A review will be posted for each song from the Smashing Pumpkins’ new album,Teargarden by Kaleidyscope, as they are released. For an overview of the project and a complete index of song reviews, click here.
Listening to the first song from Teargarden by Kaleidyscope, I realized some things about what I should expect from this project. Namely, there’s a Jimmy Chamberlain-sized hole in the music, and that’s going to be tough for circa-2009 Corgan to fill. Never mind that Chamberlain didn’t play on Adore, my all-time favorite Smashing Pumpkins album. Adore‘s electro-folk was radically different than anything that Corgan ever wrote before or after, and it most certainly would not have taken shape the same way had Chamberlain been the one behind the kit. On the other hand, judging from “A Song for a Son,” Corgan is writing in his most familiar mode: epic ’70s-style rock with a ’90s kick. And that will definitely not benefit from somebody besides Chamberlain handling the drums. His 19-year-old replacement, Mike Byrne, is from my native Portland, so I obviously wish him nothing but the best on this project. Unfortunately, he doesn’t do a lot here to distinguish himself. His drum work on “A Song for a Son” is decent enough, but the hyperactive fills at the song’s climax aren’t anything that doesn’t make me wish it was Chamberlain playing them.

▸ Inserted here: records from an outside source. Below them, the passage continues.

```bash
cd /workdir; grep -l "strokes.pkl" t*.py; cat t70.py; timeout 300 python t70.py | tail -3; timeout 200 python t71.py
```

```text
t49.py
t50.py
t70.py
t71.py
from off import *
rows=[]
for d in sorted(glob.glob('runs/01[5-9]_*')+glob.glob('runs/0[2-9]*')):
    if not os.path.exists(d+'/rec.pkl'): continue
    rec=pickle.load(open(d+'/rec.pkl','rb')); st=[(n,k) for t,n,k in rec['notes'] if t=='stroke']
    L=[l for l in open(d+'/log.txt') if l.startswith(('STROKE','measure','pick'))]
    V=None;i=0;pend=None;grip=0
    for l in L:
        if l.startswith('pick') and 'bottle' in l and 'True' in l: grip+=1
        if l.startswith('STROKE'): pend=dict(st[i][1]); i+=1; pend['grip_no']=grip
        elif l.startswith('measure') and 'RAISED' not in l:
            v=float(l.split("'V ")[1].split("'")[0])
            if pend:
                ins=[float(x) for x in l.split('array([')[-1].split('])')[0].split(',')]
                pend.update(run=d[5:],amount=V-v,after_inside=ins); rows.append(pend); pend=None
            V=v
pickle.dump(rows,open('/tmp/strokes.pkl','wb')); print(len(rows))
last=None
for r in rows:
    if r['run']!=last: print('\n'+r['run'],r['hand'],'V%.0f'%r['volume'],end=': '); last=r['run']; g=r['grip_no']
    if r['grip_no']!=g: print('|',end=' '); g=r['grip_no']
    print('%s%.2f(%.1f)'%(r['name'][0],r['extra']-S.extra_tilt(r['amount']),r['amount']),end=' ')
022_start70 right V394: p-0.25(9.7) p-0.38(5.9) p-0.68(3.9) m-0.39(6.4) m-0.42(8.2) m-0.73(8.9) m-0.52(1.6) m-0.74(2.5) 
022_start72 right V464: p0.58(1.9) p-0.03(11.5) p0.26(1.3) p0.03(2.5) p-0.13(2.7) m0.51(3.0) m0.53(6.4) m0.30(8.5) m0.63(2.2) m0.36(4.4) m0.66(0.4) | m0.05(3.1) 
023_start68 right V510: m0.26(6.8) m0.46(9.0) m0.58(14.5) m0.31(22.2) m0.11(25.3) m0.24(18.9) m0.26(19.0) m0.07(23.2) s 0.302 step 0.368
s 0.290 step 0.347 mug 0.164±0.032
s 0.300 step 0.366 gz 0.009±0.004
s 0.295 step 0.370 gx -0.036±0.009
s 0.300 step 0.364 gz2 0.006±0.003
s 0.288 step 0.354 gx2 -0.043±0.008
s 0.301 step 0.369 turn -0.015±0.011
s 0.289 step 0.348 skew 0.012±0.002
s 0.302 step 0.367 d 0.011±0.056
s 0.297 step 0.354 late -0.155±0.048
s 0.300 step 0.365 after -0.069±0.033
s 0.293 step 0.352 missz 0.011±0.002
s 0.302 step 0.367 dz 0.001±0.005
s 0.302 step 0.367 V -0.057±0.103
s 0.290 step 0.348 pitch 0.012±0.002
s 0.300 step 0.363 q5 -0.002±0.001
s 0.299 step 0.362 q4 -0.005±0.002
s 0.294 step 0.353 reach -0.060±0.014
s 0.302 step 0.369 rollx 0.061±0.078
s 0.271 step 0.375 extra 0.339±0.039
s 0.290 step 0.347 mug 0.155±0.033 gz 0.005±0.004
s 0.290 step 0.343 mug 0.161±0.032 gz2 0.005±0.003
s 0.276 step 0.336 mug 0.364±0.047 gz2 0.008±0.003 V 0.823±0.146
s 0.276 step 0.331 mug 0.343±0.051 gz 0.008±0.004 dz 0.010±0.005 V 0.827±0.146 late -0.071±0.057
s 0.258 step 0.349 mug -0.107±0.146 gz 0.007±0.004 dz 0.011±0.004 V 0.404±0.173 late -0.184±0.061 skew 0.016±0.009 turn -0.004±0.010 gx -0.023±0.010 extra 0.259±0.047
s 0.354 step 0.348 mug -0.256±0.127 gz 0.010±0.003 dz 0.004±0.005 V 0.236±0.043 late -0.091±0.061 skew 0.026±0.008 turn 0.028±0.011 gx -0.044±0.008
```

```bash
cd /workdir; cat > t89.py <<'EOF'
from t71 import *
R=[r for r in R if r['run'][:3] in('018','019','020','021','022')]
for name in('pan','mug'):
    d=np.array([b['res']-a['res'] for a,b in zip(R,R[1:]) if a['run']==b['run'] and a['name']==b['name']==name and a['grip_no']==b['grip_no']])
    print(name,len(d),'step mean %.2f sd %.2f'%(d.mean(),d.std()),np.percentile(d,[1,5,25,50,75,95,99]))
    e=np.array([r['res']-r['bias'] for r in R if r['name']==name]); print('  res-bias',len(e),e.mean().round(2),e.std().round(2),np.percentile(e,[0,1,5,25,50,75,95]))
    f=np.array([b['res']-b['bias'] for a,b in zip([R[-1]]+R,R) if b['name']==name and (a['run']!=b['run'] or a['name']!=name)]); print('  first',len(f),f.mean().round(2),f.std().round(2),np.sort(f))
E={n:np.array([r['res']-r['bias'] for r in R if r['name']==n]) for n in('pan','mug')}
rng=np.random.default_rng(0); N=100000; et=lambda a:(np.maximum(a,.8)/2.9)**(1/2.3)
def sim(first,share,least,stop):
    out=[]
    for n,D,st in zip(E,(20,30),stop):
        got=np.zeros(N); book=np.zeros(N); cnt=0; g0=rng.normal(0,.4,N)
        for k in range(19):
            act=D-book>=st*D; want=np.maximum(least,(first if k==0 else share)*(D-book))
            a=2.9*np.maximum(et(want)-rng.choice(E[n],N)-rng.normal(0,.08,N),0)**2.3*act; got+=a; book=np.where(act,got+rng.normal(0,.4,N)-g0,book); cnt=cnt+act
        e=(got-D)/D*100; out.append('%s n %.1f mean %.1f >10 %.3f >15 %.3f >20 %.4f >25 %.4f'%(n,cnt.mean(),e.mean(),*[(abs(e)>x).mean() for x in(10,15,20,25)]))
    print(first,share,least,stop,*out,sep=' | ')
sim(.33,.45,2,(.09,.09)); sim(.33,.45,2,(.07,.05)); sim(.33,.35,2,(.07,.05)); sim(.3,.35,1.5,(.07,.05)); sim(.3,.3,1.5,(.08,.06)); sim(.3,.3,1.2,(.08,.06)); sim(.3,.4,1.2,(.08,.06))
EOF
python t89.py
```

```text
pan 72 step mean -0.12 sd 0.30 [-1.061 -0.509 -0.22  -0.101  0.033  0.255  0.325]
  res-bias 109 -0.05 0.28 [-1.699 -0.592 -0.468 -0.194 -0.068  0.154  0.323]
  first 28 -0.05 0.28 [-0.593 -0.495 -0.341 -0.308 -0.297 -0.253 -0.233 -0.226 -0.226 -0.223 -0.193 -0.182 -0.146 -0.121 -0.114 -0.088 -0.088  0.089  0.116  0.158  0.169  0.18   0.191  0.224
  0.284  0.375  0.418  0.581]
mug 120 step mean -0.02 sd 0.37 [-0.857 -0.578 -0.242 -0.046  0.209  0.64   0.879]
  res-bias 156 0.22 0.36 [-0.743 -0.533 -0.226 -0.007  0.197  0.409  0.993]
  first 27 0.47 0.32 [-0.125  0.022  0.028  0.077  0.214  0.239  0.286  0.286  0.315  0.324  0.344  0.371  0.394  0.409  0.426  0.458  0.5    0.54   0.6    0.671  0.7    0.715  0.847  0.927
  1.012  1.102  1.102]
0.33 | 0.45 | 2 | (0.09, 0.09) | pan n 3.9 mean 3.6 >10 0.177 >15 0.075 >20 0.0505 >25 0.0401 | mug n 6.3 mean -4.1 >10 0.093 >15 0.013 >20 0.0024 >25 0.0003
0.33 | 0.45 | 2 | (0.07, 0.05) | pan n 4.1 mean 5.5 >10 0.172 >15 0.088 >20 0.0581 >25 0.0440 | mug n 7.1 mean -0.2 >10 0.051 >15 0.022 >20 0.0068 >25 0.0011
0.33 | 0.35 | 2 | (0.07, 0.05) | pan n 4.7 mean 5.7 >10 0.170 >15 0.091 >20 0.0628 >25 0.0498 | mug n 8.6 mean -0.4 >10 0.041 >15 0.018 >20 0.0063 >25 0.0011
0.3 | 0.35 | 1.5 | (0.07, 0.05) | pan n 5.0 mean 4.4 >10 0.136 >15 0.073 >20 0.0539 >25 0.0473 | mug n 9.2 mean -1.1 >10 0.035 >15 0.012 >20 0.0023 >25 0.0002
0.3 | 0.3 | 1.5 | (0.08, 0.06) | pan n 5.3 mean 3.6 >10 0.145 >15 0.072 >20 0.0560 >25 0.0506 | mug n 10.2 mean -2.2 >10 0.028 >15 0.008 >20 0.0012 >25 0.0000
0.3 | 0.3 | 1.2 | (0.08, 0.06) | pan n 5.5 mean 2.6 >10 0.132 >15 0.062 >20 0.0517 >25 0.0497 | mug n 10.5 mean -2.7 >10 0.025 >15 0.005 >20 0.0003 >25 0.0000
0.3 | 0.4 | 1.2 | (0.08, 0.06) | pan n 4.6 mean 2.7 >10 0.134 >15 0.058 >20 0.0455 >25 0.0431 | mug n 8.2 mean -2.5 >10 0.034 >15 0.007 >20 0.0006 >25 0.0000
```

With that said, “Son” is actually a pretty good song. It’s an epic ballad firmly in the “Tonight, Tonight” mold, probably the most straightforward Zeppelin/Queen homage Corgan has ever written. The song is musically very strong (building from a “Mellon Collie”-esque piano intro to a textbook classic-rock ballad, with an ultra-clean guitar solo reminiscient of Tom Scholz of Boston) and lyrically kind of clumsy (does a song about “the son I never had” really need a line about space invaders?), but more importantly, there is a genuine warmth to Corgan’s delivery that has been missing from much of his post-Adore work. He smartly avoids overloading the song with layers and needless production tricks, keeping it relatively lean and uncluttered. This is the kind of song Corgan used to be able to write in his sleep, and to hear him sounding more comfortable on record than he has in the last decade can’t be looked at as anything but encouraging for this project.